Another young man who described himself as a former classmate of Crooks at Bethel Park high school spoke with reporters on Sunday, recalling how his ex-companion “was bullied almost every day” on campus.
The president, who was at church in Delaware during the time of the shooting, cut short his weekend and returned to Washington DC to confront the situation, arriving at the White House after midnight. He and Trump spoke late on Saturday.
Biden spoke briefly from the White House earlier on Sunday, delivering a similar message from the Roosevelt Room after receiving a briefing on the investigation in the Situation Room.
In those comments, Biden asked the public not to “make assumptions” about the shooter’s motives or affiliations, as conspiracy theories and misinformation swirl online.
The Republican national convention will begin on Monday in Milwaukee, where Trump is expected to receive a hero’s welcome by the party’s rank and file, rattled but defiant. Trump, who arrived in Milwaukee on Sunday evening, is not scheduled to address the convention until Thursday evening, after he is formally nominated as the party’s nominee.
Speaking to the New York Post while en route to Milwaukee, Trump said he was “supposed to be dead”, adding: “The doctor at the hospital said he never saw anything like this, he called it a miracle.”
Biden’s remarks came at a fragile moment in the election, a re-match between the president and Trump already defined by exceptional tumult and deep political polarization.
For weeks, the president has been fighting calls from elected officials in his own party to abandon his re-election campaign after a disastrous debate performance last month that underscored concerns about his age and fitness for office. The 81-year-old Biden has insisted he will not be pushed out as the party’s nominee, but has done little to quell the swirl of doubt that he is the best candidate to defeat Trump in November. Saturday’s attack has frozen the debate, for now, while Biden embraces the role of healer at a time of national crisis.
Trump earlier this year became the first former president to be convicted of a felony, and faces several more legal challenges related to his role in the January 6 Capitol attack and efforts to overturn the results of a lost election.
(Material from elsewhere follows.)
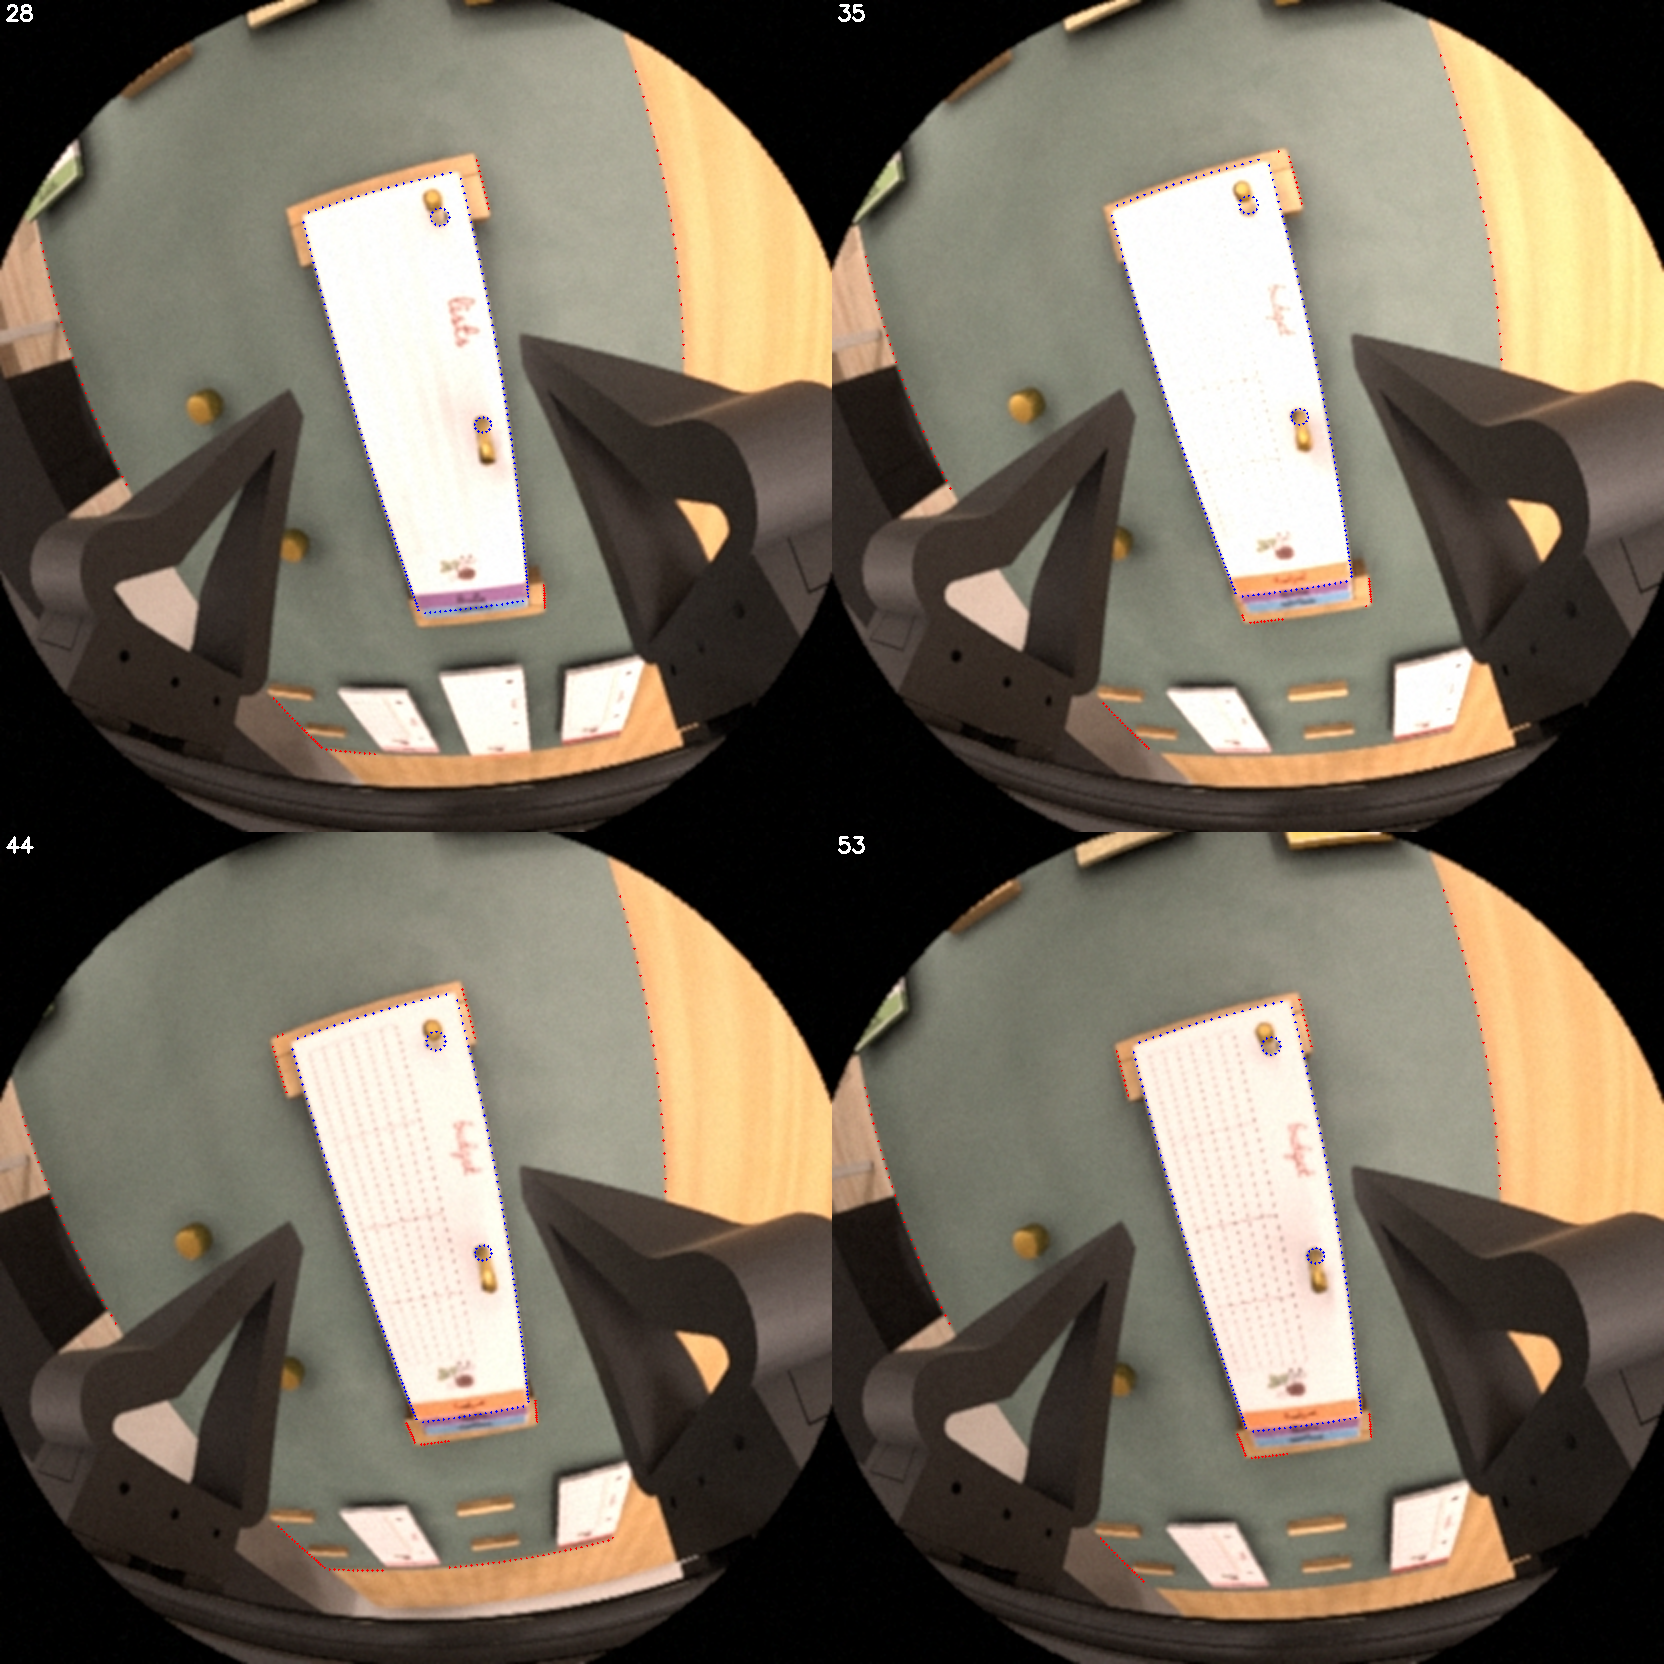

At least one Republican senator, Mike Lee of Utah, has called for the criminal cases against Trump to be dropped in light of the assassination attempt.
In his remarks on Sunday evening, Biden was realistic about the challenge of heeding his words, accepting that national unity was “the most elusive of goals” in an America deeply divided into camps. Already, Republicans were blaming the violence on the president, arguing that Biden’s attempts to portray Trump as a threat to American democracy helped fuel a toxic political environment.
Yet the attack has drawn condemnation from Republican and Democratic officials across the country as well as world leaders.
“We need to turn the temperature down,” the House speaker, Mike Johnson, said on Sunday, in an interview on CNN.
The president acknowledged that he and Trump offered drastically competing visions, and that their supporters diverged sharply. In Milwaukee, Republicans would offer sustained critiques of Biden’s record, the president said, while he planned to travel on Monday to Nevada, where he would rally supporters around his agenda. Because of the attack, he postponed a trip to Texas, where he was scheduled to speak at the 60th anniversary of the Civil Rights Act at the Lyndon B Johnson presidential library.
“We debate and disagree. We compare and contrast the character of the candidates, the records, the issues, the agenda, the vision for America,” he said, arguing that the contest should be settled at the “ballot box” and “not with bullets”.
After the attack on Saturday night, the Biden campaign reportedly moved to pull down its television ads “as quickly as possible” and pause all “outbound communications”.
“Politics must never be a literal battlefield or, God forbid, a literal killing field,” Biden emphasized in his address on Sunday night. He urged Americans to “get out of our silos” and echo chambers where misinformation is rampant.
“Remember: though we may disagree,” he said, “we are not enemies.”